And then there’s the money to be made. “Space colonization is, at its core, a real estate business. … Those that colonize space will control vast lands, enormous amounts of electrical power, and nearly unlimited material resources. [This] will create wealth beyond our wildest imagination and wield power – hopefully for good rather than for ill.”(3) In other words, we would leave not only the Earth behind but also ourselves.

That’s a common characteristic of such fantasies: their lack of imagination. Wild flights of technological fancy are accompanied by a stolid incapacity to picture the inner life of those who might inhabit such systems. People who would consider the idea of living in the Gobi Desert intolerable – where, an estate agent might point out, there is oxygen, radiation-screening, atmospheric pressure and 1g of gravity – rhapsodise about living on Mars. People who imagine that human life on Earth will end because of power and greed and oppression imagine we will escape these forces in pressure vessels controlled by technicians, in which we would be trapped like tadpoles in a jamjar.

If space colonisation is impossible today, when Richard Branson, for all his billions, cannot even propel people safely past the atmosphere(4), how will it look in a world that has fallen so far into disaster that leaving it for a lifeless, airless lump of rock would be perceived as a good option? We’d be lucky in these circumstances to possess the wherewithal to make bricks.

Only by understanding this as a religious impulse can we avoid the conclusion that those who gleefully await this future are insane. Just as it is easier to pray for life after death than it is to confront oppression, this fantasy permits us to escape the complexities of life on Earth for a starlit wonderland beyond politics. In Interstellar, as in many other versions of the story, space is heaven, overseen by a benign Technology, peopled by delivering angels with oxygen tanks.
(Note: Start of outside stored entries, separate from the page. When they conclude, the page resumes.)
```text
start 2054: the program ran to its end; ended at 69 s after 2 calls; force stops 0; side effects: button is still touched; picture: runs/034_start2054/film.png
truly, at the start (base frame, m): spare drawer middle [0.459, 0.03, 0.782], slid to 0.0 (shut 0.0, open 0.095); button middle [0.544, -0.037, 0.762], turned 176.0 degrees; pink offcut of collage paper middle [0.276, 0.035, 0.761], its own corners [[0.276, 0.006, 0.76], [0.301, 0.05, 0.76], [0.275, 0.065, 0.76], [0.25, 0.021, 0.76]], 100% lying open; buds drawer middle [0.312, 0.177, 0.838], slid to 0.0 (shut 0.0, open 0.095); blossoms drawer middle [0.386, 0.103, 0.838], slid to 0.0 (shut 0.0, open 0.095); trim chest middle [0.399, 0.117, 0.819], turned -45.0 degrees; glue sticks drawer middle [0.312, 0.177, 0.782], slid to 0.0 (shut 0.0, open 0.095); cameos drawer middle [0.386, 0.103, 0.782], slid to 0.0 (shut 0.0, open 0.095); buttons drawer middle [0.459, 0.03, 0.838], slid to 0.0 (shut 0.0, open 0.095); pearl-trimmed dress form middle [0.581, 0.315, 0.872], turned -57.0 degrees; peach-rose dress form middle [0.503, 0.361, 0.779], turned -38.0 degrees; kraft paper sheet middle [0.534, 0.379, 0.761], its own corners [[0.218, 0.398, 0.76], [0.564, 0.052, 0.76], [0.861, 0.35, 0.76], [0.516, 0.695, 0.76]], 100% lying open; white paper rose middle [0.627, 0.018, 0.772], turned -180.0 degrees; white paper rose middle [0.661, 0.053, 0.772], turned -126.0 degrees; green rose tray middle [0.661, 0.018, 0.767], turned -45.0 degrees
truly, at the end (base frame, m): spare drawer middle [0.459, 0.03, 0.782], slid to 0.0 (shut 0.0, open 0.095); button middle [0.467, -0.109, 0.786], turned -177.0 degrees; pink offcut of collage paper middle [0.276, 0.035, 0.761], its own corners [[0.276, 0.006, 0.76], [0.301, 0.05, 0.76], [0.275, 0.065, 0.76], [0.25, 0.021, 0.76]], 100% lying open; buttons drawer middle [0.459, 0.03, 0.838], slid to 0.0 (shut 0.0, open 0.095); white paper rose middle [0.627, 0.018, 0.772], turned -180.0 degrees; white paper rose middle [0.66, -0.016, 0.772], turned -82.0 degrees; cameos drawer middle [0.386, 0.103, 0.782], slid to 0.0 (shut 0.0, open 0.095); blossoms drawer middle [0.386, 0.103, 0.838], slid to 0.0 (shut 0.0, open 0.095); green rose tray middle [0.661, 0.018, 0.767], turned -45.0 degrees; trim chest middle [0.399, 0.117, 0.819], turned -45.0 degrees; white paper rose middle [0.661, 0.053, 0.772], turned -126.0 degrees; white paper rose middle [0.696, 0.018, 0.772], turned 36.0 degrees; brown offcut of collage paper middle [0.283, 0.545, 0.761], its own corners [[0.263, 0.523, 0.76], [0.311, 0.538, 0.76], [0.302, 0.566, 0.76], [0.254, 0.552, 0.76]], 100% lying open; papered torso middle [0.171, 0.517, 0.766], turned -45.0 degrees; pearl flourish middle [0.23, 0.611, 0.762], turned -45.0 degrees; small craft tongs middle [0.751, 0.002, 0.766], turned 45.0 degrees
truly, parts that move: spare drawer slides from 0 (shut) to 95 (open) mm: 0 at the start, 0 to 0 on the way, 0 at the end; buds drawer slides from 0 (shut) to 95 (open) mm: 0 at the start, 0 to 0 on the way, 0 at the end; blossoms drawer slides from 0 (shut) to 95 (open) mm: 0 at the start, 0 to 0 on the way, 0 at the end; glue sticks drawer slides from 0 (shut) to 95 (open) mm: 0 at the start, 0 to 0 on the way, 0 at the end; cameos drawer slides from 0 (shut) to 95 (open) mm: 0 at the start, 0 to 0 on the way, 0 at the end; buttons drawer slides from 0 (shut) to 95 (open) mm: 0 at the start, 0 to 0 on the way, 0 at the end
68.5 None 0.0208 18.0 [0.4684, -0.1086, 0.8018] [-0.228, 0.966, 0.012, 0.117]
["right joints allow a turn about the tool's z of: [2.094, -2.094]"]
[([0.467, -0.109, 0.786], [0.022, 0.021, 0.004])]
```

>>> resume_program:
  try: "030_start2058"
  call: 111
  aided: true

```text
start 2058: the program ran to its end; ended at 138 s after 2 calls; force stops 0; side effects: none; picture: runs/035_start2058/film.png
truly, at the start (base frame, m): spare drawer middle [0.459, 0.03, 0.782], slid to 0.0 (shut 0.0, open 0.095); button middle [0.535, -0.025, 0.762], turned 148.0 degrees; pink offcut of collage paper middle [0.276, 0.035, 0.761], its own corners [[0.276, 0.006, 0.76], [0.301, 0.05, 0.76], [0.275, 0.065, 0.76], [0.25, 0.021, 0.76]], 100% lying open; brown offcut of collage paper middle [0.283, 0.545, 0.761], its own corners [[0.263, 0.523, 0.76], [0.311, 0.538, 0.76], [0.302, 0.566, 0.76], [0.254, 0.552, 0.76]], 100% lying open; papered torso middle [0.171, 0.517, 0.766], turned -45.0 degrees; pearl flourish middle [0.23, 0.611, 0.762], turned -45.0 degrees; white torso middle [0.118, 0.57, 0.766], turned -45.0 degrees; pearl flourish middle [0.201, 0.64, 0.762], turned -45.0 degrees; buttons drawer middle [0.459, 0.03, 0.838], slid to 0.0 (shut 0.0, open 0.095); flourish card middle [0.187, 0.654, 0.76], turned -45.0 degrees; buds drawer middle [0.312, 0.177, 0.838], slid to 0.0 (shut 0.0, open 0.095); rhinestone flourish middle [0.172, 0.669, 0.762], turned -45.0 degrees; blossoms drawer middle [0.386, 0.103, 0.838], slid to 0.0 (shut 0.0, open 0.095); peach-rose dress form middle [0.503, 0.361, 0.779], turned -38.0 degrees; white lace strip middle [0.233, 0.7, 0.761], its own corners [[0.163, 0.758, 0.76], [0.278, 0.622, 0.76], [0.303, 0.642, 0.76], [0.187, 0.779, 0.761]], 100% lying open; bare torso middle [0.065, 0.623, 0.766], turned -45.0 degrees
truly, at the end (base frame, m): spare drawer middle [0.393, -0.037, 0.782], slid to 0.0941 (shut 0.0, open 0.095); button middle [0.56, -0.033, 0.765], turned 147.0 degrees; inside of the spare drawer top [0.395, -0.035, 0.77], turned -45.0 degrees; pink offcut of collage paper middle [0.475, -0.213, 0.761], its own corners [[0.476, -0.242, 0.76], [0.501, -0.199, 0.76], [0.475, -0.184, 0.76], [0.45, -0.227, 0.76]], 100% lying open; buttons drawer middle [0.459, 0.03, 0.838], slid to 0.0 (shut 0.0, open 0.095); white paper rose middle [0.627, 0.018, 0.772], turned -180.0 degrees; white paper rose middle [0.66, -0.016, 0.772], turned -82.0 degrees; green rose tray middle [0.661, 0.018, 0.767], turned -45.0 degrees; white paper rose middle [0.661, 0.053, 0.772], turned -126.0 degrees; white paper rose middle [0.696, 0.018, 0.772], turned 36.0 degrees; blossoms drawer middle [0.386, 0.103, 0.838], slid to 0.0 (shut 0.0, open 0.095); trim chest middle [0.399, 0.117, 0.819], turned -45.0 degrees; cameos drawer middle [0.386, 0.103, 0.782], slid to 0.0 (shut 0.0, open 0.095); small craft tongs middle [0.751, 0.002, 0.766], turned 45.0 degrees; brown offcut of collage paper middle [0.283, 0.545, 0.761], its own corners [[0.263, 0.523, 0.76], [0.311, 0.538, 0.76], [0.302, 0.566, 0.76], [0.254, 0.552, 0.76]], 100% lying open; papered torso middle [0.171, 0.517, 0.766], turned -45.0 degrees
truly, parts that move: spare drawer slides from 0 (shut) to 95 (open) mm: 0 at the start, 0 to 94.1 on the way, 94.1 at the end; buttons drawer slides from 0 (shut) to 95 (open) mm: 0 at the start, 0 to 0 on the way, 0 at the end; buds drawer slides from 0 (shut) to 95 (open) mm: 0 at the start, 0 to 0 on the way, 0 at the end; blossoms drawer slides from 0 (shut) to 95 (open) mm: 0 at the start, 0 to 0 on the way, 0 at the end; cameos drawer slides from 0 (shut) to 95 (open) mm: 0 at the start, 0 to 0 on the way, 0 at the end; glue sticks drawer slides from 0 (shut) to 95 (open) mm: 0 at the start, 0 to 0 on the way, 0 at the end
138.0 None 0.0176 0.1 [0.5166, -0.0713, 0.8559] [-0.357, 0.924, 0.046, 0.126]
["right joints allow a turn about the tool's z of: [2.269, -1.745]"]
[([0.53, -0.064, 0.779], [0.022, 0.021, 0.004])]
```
Space colonisation is an extreme version of a common belief: that it is easier to adapt to our problems than to solve them. Earlier this year, the economist Andrew Lilico argued in the Telegraph(5) that we can’t afford to prevent escalating climate change, so instead we must learn to live with it. He was challenged on Twitter to explain how people in the tropics might adapt to a world in which four degrees of global warming had taken place. He replied: “I imagine tropics adapt to 4C world by being wastelands with few folk living in them. Why’s that not an option?”(6)

Re-reading his article in the light of this comment, I realised that it hinged on the word “we”. When the headline maintained that “We have failed to prevent global warming, so we must adapt to it” (7), the “we” referred in these instances to different people. We in the rich world can brook no taxation to encourage green energy, or regulation to discourage the consumption of fossil fuels. We cannot adapt even to an extra penny of tax. But the other “we”, which turns out to mean “they” – the people of the tropics – can and must adapt to the loss of their homes, their land and their lives, as entire regions become wastelands. Why is that not an option?

The lives of the poor appear unimaginable to people in his position, like the lives of those who might move to another planet or a space station. So reducing the amount of energy we consume and replacing fossil fuels with other sources, simple and cheap as these are by comparison to all other options, is inconceivable and outrageous, while the mass abandonment of much of the inhabited surface of the world is a realistic and reasonable request. “It is not contrary to reason to prefer the destruction of the whole world to the scratching of my finger”, David Hume noted (8), and here we see his contemplation reified.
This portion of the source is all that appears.